As the current stress on the ruble demonstrates, administrative interventions that reduce imports by raising prices and costs indirectly help sustain the trade surplus needed to guarantee yuan liquidity. According to the latest data release, the Federal Customs Service collected almost 6 trillion rubles in revenues last year. That would imply taxes on imports provide revenues worth around 2.5% of GDP. But the regime cannot significantly increase revenues by taxing imports further, because doing so destroys demand. It’s a perfect trap. Rather than viewing these various policy efforts as part of a coherent plan for self-sufficiency that is being executed incompetently, they are better understood as reactive improvisations to each new problem created by each prior intervention.
The liquidity crunch spills over into indicators that point to real economic stress. Small businesses and street vendors are pivoting to get customers to pay in cash instead of by credit—never a positive sign for confidence in the financial system.
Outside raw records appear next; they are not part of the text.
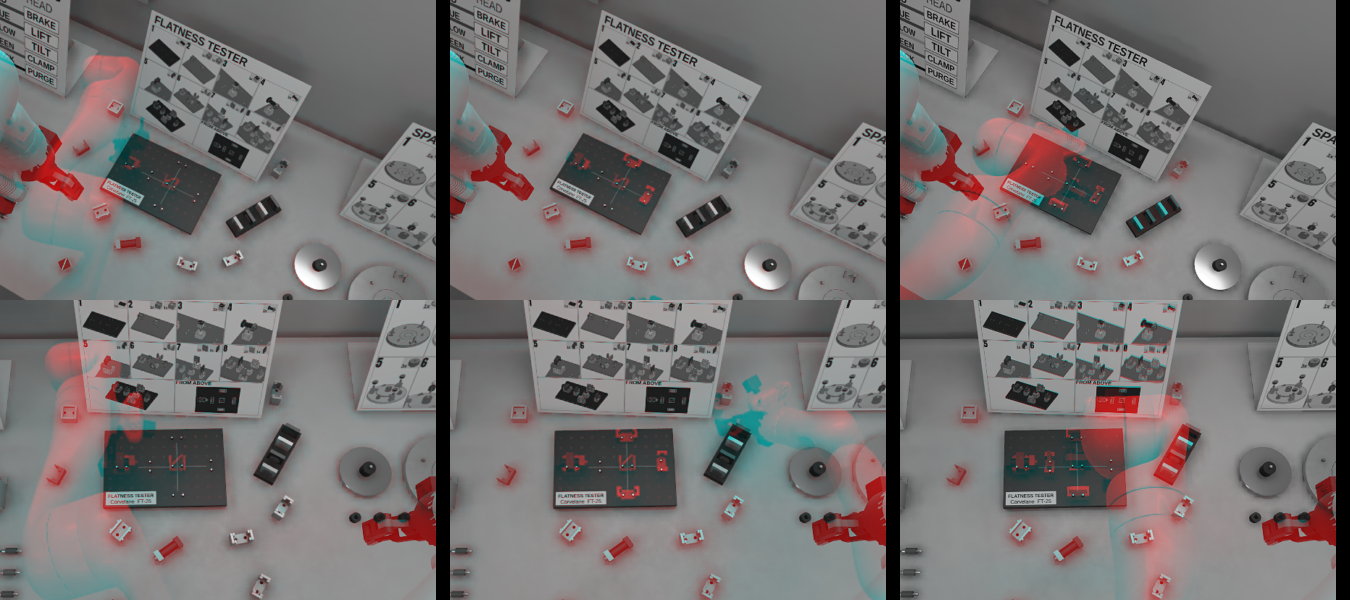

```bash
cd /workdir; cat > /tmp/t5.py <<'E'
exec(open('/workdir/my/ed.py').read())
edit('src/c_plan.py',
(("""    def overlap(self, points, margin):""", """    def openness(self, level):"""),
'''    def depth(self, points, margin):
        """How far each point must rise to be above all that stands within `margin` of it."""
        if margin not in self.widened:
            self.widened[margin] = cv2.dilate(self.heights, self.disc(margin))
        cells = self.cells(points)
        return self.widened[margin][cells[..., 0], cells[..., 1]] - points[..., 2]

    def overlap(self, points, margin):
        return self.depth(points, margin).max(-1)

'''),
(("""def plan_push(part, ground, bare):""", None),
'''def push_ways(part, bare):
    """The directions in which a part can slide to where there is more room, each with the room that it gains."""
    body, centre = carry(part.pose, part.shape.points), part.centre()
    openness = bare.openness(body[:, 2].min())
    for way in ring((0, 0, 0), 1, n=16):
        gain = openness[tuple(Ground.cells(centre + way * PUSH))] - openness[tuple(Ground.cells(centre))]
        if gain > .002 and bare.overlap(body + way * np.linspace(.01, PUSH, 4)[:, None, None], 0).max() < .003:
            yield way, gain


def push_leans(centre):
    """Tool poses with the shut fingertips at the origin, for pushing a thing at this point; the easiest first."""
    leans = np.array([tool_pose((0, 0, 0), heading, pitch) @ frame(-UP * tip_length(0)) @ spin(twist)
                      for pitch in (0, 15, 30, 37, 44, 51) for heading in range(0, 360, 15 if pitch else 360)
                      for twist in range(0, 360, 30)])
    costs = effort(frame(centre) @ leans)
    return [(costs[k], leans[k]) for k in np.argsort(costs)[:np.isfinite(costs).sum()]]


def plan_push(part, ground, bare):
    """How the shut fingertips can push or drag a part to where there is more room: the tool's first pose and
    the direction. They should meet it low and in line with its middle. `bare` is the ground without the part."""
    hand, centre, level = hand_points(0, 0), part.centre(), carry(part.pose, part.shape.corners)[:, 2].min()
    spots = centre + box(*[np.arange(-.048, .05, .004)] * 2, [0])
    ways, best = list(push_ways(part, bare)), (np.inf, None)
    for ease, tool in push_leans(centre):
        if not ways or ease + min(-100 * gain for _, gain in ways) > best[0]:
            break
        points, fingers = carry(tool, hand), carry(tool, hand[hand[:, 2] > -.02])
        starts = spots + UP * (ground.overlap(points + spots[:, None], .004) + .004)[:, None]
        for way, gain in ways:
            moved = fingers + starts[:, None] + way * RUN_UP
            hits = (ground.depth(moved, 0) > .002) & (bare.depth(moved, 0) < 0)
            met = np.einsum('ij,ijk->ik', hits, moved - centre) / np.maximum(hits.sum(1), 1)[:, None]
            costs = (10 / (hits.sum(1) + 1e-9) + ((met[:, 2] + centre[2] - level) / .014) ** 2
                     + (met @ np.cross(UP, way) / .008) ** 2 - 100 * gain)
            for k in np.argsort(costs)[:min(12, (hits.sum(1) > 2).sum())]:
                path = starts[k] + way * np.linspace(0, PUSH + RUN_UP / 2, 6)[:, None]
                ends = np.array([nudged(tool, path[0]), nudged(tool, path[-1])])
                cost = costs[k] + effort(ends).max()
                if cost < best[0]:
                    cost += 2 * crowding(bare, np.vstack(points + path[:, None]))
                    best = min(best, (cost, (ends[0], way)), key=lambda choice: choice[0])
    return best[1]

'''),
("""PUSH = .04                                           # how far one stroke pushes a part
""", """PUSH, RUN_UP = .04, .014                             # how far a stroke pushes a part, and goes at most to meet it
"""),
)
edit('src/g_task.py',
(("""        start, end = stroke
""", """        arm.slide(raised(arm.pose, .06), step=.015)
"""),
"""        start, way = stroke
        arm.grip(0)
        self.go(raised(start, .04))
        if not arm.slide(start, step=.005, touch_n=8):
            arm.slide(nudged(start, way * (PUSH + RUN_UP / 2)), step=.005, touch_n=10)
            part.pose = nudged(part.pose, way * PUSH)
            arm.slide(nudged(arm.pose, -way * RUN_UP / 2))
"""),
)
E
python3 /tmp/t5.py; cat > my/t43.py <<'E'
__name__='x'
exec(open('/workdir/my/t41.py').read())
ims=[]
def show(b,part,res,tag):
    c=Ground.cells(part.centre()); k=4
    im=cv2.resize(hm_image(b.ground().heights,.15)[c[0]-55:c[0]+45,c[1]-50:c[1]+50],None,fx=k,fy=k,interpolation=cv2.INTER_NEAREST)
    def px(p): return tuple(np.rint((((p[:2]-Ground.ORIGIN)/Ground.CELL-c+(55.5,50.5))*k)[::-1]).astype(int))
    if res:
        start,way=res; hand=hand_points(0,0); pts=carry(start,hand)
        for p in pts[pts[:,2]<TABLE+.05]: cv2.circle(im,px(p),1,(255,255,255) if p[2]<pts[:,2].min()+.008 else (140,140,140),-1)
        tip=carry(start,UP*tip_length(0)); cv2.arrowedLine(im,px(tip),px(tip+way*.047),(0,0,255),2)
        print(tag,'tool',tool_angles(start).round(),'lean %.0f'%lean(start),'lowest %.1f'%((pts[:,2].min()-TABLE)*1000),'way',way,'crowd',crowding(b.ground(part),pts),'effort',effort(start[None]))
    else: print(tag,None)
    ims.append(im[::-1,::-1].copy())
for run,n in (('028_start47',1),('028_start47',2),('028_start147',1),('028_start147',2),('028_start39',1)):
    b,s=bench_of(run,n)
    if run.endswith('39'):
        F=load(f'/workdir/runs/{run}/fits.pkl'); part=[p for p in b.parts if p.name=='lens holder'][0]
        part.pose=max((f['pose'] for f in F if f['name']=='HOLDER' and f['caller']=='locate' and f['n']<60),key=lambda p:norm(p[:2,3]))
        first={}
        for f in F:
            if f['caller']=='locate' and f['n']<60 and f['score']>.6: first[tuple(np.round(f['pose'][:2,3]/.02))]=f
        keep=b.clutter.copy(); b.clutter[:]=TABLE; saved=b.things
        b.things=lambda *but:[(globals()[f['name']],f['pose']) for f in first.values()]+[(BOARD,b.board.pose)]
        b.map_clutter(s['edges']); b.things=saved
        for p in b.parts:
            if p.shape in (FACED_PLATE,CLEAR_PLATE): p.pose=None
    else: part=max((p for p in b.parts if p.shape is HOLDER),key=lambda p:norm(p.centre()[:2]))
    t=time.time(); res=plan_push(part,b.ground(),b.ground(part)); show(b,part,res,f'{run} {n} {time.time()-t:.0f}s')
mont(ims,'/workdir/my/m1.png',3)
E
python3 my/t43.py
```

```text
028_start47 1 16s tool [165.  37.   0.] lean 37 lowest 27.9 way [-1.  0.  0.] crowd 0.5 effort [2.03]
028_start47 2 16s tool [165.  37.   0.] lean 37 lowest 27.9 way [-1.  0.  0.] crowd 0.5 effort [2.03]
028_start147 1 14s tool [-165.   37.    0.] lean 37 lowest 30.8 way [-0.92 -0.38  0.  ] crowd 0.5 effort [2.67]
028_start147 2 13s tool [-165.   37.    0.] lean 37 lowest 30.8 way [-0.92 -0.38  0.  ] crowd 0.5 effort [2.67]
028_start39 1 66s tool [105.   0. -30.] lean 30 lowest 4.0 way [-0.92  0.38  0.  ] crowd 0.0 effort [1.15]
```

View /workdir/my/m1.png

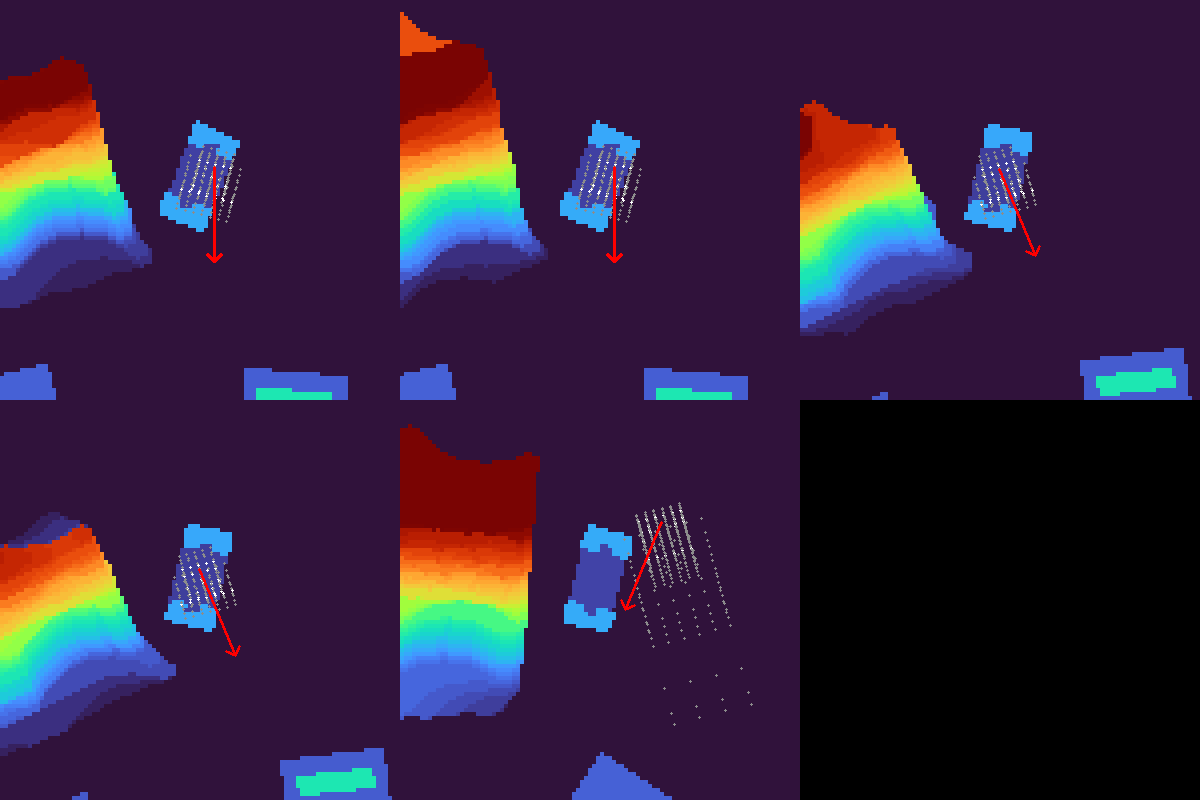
Add to this a collapse in the capacity to invest in the future. A recent survey by the Center for Strategic Research found that 75% of small and medium-sized businesses now lack the profits to invest anything in development. Demand is drying up, pushing businesses to cut corners wherever possible and—for those at the minimum threshold for Mishustin’s tax digitalization system—to dodge taxes. This may also explain the growing preference for cash, especially among those dependent on imports from China.
When so many points of fracture exist—falling investment, falling demand, a shrinking labor force, and no clear sources of growth—concerns about social trust matter increasingly. The scale of recent interruptions to internet access and use provides a useful example. For a regime that made such a massive deal of digitizing services, transactions, and the public’s interface with commerce and power, cutting off the internet without clear reasons upends confidence. As the state calls for more AI and automation, what is the point of investing in the IT infrastructure necessary or of building your life around various technologies that constantly expose you to arbitrary state interventions? Cash is king because you hold it in hand, stuff it under your mattress, and get it out of a bank where it may be stuck because of some incomprehensible announcement.
The yuan liquidity crunch brings home the fragility of the economic status quo. Ukraine’s recent successes at the front cannot be hidden from view. Casualty counts are shooting up, and long-range strikes have finally shattered the sense that—aside from border regions—the war is still far away for most people most of the time. When Sergei Shoigu says that no region is safe from attack, something has changed. The last thing the Kremlin needs is a society returning to cash transactions, emptying bank accounts, and preparing for a tomorrow in which basic institutions no longer function or otherwise preserve their well-being enough to bear the indignities of the wartime economy. While the precise GDP figures may not yet reflect the depth of recession hinted at in January-February, it is undeniable that the Kremlin has run head first into a wall. Every solution only creates more problems that cannot be solved.